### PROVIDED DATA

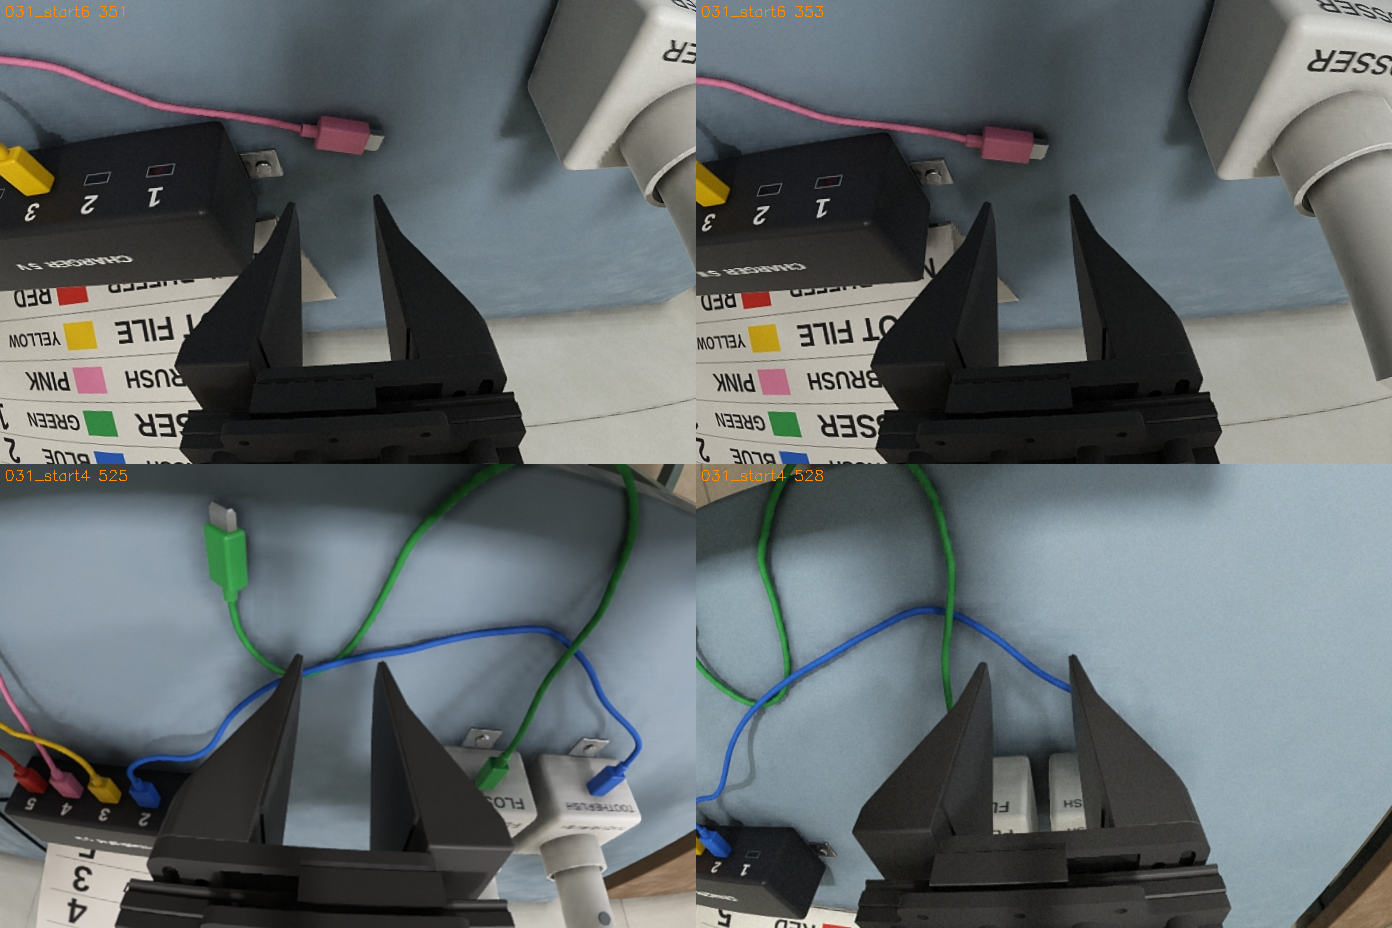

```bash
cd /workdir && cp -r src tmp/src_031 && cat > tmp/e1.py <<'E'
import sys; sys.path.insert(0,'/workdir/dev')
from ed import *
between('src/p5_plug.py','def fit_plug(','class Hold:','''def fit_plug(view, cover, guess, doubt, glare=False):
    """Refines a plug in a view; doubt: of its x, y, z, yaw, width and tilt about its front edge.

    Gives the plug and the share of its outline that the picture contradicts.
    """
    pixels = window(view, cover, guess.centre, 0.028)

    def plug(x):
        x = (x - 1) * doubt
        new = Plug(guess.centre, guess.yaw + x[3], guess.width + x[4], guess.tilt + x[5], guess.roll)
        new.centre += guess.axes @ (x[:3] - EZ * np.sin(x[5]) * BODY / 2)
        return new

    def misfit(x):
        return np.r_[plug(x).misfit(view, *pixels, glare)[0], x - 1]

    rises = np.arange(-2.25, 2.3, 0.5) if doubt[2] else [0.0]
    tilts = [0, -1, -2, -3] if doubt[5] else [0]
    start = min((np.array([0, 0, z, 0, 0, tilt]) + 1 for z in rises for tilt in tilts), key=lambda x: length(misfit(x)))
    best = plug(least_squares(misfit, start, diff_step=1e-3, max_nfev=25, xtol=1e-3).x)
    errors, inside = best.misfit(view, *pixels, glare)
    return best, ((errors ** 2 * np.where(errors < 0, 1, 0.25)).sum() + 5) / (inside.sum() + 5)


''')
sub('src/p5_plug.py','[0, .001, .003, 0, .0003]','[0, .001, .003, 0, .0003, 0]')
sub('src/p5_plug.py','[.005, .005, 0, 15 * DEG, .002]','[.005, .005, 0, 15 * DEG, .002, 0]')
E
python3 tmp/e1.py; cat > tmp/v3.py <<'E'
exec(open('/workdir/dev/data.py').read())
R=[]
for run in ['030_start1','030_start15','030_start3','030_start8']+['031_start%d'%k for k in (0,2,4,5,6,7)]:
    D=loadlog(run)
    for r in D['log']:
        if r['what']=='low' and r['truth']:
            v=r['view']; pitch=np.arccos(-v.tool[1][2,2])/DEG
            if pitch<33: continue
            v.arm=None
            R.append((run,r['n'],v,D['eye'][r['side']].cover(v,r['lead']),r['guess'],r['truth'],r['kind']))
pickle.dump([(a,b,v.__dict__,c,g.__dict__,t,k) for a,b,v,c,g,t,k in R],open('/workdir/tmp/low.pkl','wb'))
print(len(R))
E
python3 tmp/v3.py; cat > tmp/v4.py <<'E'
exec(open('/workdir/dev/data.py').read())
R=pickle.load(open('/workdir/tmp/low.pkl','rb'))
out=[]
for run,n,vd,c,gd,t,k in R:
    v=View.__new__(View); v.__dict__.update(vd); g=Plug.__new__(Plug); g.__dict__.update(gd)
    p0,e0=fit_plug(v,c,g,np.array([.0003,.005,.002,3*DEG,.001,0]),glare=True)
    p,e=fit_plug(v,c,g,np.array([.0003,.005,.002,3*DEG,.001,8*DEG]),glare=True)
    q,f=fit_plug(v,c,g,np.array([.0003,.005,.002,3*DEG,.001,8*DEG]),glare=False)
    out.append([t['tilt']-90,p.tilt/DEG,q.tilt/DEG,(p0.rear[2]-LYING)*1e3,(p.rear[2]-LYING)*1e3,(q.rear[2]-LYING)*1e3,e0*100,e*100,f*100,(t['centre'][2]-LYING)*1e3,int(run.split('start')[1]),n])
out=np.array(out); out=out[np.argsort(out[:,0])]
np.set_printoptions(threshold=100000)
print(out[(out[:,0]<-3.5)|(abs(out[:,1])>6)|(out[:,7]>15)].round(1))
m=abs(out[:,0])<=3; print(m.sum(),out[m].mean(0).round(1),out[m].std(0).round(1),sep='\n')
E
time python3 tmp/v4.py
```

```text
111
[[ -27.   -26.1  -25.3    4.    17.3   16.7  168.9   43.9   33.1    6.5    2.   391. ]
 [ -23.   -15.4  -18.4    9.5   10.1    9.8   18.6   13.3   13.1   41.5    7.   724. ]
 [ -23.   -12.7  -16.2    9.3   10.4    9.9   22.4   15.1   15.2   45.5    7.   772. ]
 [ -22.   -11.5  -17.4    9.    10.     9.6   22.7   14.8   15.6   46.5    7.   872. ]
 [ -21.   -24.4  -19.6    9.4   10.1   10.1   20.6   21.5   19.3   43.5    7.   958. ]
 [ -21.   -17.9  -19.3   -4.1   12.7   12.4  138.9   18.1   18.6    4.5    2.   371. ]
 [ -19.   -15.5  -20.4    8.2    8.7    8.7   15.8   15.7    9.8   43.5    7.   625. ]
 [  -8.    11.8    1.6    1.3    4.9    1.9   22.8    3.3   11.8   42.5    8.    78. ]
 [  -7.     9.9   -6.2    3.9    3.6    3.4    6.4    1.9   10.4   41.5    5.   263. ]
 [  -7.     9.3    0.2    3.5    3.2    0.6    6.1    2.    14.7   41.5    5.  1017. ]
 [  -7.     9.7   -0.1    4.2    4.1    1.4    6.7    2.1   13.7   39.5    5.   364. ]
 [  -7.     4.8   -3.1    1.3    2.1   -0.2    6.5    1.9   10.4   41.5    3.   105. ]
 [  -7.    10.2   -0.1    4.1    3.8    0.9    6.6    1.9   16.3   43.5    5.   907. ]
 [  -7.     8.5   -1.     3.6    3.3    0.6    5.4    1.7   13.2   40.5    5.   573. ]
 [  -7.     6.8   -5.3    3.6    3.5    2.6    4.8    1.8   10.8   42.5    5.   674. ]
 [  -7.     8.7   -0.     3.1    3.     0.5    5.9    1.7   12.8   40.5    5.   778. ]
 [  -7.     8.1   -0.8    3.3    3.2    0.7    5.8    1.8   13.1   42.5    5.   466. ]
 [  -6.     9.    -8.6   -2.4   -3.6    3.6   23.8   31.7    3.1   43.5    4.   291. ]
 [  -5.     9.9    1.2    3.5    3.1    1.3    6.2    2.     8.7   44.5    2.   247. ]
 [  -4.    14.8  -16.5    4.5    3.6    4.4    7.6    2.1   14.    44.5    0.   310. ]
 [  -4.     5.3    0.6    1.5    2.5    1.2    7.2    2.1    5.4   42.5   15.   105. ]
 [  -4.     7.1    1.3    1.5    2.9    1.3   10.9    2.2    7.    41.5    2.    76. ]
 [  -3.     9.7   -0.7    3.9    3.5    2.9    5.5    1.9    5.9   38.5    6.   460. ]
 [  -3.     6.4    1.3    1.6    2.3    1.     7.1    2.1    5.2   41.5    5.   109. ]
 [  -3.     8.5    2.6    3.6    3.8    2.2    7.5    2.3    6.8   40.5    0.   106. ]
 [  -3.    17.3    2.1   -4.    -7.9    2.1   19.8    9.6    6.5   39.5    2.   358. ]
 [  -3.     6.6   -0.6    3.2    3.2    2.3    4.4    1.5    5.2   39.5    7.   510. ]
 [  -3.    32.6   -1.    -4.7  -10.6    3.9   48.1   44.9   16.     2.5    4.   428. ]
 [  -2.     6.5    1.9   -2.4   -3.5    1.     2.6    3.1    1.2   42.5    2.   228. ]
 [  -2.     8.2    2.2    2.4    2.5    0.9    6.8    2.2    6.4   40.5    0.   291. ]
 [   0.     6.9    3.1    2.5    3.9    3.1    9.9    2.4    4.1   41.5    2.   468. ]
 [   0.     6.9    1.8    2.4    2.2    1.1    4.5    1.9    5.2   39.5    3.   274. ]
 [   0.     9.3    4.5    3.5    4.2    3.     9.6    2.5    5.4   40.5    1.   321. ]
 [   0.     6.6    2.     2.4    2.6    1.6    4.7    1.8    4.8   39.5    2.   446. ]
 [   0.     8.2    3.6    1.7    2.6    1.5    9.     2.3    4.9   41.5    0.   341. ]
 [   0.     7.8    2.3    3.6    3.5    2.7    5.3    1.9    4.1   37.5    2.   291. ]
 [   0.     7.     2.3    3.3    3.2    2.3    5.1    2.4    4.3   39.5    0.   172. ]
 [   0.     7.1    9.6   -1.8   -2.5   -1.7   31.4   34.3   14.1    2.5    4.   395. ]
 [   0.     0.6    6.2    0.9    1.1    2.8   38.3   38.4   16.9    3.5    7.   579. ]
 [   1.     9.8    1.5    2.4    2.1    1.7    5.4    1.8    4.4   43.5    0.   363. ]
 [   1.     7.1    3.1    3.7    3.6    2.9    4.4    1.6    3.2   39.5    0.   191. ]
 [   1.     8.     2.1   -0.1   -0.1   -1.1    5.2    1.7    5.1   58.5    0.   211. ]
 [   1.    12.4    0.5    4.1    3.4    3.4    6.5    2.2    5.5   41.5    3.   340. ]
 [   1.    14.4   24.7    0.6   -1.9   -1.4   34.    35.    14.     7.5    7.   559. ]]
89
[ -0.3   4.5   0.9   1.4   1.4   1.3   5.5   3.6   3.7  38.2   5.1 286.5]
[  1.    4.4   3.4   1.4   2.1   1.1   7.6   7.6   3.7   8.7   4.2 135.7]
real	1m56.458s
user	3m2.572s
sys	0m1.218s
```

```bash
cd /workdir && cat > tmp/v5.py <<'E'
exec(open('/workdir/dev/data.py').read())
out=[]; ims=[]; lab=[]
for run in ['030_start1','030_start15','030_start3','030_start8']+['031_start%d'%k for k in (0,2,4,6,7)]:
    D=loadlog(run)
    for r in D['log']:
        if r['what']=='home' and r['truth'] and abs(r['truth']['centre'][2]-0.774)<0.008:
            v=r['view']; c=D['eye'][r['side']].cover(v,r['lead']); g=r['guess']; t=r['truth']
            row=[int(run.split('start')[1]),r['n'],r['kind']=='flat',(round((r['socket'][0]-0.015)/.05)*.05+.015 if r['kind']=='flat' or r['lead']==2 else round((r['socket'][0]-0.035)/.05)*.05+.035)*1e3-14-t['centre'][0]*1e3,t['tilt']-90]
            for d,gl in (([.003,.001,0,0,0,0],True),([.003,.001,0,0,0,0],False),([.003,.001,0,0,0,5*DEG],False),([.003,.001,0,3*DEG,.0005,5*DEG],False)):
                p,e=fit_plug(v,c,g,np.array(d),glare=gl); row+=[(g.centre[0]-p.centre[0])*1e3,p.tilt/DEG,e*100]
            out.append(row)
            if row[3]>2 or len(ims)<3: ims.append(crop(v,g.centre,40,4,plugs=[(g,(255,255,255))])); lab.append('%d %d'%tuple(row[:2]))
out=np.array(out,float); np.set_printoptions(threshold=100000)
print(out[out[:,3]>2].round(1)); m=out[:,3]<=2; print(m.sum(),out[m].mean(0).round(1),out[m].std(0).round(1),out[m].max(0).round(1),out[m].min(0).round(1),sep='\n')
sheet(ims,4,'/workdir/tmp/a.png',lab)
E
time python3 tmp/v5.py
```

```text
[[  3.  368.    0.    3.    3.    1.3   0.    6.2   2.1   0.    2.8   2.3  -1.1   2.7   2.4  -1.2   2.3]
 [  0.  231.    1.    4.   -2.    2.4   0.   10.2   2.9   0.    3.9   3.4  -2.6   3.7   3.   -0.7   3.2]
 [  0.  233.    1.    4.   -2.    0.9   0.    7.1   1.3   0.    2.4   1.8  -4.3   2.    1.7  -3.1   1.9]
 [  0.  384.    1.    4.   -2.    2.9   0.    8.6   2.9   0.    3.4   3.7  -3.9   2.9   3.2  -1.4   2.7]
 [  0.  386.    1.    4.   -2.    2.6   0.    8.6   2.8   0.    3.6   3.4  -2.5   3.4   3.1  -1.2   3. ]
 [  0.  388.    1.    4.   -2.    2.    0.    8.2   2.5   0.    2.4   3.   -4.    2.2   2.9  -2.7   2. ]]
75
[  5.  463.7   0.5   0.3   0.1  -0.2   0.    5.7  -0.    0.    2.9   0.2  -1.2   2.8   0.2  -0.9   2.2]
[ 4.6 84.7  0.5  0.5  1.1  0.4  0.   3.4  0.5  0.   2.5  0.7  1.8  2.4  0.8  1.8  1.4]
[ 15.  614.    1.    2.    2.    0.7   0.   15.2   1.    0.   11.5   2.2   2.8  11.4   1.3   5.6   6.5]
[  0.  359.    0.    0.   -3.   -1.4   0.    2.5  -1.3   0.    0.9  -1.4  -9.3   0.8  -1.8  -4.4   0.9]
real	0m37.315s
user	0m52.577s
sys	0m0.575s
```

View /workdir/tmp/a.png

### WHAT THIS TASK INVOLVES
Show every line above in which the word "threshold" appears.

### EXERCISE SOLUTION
np.set_printoptions(threshold=100000)
out=np.array(out,float); np.set_printoptions(threshold=100000)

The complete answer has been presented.